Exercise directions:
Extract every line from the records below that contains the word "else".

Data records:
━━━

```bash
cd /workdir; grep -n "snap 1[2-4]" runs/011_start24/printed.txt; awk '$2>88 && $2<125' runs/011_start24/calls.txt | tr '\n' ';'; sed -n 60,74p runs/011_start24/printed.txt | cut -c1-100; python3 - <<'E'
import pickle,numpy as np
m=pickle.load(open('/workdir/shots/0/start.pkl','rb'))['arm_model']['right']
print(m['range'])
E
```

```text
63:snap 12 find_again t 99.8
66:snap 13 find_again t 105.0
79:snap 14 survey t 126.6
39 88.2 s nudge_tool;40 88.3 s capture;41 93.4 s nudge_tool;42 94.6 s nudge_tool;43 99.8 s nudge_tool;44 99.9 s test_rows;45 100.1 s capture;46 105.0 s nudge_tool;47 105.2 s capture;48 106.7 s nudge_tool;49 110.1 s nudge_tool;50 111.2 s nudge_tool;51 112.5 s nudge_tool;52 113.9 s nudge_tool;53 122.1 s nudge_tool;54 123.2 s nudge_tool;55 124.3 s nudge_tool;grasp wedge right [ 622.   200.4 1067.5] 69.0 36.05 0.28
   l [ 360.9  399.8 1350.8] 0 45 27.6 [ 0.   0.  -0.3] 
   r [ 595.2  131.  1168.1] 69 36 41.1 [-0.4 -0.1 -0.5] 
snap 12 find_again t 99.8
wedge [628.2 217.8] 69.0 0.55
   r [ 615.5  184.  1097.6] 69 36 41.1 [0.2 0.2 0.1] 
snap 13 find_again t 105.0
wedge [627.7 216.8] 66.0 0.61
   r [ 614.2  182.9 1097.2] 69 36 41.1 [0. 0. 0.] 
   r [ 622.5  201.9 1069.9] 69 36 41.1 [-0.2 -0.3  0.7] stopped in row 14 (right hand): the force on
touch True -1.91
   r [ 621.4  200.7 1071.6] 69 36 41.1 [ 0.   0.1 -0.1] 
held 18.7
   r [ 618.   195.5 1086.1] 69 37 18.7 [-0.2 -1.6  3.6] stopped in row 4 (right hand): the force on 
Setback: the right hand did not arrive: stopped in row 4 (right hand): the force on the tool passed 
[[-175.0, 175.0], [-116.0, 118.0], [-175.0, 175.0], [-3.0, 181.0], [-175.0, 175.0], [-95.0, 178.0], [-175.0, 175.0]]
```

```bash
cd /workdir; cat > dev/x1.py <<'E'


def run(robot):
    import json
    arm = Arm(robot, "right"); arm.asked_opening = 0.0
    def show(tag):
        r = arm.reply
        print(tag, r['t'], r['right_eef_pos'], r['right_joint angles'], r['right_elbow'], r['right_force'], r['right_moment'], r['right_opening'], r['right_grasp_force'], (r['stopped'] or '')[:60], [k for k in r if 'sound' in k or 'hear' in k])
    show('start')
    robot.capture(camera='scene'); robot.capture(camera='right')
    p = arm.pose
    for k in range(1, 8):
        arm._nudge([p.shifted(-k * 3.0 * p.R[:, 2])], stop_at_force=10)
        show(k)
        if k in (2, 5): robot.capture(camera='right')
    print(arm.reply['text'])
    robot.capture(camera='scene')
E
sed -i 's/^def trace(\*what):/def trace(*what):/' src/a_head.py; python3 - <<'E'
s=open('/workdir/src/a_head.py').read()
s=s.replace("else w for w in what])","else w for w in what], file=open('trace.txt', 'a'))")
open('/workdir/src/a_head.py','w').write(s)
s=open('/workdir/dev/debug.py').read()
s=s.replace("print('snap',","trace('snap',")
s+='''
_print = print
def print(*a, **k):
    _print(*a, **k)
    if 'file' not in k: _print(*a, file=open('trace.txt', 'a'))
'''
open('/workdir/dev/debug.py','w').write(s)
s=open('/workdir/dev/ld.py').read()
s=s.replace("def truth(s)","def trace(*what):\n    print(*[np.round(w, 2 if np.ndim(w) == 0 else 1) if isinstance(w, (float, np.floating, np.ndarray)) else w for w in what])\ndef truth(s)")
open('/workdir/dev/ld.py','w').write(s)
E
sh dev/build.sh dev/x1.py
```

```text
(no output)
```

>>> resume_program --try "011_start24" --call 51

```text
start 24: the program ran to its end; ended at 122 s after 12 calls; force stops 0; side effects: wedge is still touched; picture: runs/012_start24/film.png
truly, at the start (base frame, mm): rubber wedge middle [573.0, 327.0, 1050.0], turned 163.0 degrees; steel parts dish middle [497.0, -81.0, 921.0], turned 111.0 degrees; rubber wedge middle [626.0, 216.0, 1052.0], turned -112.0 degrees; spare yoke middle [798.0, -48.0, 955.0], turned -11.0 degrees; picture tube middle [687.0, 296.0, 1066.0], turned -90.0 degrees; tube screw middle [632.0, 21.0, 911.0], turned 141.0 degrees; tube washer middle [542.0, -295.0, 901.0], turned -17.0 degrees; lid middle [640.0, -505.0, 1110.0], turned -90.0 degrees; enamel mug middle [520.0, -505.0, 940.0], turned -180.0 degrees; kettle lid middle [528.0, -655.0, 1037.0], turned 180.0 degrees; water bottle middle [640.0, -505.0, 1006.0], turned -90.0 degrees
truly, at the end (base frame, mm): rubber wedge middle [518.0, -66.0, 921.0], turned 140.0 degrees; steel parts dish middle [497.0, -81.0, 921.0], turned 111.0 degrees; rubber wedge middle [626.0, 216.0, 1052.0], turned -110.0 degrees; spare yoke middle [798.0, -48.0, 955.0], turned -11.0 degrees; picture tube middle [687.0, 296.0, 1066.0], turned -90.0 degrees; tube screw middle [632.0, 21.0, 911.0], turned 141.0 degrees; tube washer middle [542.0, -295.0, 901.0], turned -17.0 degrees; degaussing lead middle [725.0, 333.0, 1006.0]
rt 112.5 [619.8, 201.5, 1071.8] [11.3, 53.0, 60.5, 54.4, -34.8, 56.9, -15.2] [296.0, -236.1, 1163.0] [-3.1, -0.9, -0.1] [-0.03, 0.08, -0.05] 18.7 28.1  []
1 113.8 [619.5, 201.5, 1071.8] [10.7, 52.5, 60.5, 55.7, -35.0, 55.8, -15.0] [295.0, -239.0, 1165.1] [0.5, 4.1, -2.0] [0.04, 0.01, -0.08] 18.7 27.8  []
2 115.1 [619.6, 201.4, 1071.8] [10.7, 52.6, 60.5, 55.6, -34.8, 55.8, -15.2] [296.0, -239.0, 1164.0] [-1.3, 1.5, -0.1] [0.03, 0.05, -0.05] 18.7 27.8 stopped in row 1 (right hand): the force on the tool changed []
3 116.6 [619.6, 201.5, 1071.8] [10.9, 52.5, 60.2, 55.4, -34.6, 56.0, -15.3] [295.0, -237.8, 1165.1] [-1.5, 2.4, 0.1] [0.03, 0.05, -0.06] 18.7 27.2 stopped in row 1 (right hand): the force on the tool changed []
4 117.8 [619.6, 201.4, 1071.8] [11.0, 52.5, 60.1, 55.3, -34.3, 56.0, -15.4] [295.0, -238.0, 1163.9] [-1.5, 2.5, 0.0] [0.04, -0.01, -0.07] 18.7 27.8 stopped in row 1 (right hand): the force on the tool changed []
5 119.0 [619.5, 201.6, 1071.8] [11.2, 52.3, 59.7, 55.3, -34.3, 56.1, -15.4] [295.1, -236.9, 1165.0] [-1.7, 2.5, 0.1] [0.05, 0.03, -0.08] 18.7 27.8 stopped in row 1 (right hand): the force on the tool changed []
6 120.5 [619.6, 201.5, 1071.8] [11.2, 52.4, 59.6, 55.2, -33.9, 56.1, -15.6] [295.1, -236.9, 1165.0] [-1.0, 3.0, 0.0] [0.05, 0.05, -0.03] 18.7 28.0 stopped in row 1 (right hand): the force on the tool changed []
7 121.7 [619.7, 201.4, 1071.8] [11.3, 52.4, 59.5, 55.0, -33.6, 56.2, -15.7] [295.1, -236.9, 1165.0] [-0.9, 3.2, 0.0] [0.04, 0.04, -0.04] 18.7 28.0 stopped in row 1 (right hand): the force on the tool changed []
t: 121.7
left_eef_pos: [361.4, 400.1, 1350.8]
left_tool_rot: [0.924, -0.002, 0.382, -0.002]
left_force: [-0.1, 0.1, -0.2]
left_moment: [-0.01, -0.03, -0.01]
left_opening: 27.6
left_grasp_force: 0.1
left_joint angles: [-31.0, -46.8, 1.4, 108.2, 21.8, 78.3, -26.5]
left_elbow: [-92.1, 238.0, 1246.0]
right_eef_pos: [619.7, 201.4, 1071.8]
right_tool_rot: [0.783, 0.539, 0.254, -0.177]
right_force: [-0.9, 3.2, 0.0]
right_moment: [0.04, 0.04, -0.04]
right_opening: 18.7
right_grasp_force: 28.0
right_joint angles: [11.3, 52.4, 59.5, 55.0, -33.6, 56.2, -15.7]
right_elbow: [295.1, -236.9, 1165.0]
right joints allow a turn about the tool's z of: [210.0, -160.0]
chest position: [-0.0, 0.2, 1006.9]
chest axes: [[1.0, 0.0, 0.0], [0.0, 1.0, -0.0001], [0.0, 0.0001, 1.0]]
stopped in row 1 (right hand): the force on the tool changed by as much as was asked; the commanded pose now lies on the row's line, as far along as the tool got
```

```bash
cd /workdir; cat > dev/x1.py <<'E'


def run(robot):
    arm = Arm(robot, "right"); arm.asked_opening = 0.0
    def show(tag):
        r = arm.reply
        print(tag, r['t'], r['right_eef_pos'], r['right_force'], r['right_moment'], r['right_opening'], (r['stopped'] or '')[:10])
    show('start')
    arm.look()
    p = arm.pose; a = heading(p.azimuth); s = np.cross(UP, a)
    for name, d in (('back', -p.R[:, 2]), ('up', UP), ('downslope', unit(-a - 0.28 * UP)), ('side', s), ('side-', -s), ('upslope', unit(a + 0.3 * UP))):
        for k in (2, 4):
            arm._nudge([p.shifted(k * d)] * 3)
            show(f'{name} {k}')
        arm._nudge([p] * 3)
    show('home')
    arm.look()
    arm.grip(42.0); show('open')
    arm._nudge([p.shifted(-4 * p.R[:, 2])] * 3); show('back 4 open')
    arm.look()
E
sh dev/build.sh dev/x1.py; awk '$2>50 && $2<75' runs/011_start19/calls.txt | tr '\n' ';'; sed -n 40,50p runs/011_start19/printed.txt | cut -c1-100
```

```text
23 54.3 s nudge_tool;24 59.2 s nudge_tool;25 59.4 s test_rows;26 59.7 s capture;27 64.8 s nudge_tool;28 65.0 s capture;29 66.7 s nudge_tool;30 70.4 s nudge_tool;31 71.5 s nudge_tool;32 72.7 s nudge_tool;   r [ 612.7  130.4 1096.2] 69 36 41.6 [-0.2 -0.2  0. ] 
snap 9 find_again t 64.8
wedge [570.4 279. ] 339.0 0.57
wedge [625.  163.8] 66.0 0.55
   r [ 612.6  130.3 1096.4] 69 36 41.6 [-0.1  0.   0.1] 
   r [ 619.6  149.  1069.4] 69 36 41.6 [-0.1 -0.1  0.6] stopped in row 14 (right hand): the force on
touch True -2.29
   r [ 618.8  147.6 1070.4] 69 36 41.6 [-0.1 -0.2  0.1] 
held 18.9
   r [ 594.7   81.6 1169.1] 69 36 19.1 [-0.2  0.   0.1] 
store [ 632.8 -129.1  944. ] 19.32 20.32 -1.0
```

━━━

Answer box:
s=s.replace("else w for w in what])","else w for w in what], file=open('trace.txt', 'a'))")
s=s.replace("def truth(s)","def trace(*what):\n    print(*[np.round(w, 2 if np.ndim(w) == 0 else 1) if isinstance(w, (float, np.floating, np.ndarray)) else w for w in what])\ndef truth(s)")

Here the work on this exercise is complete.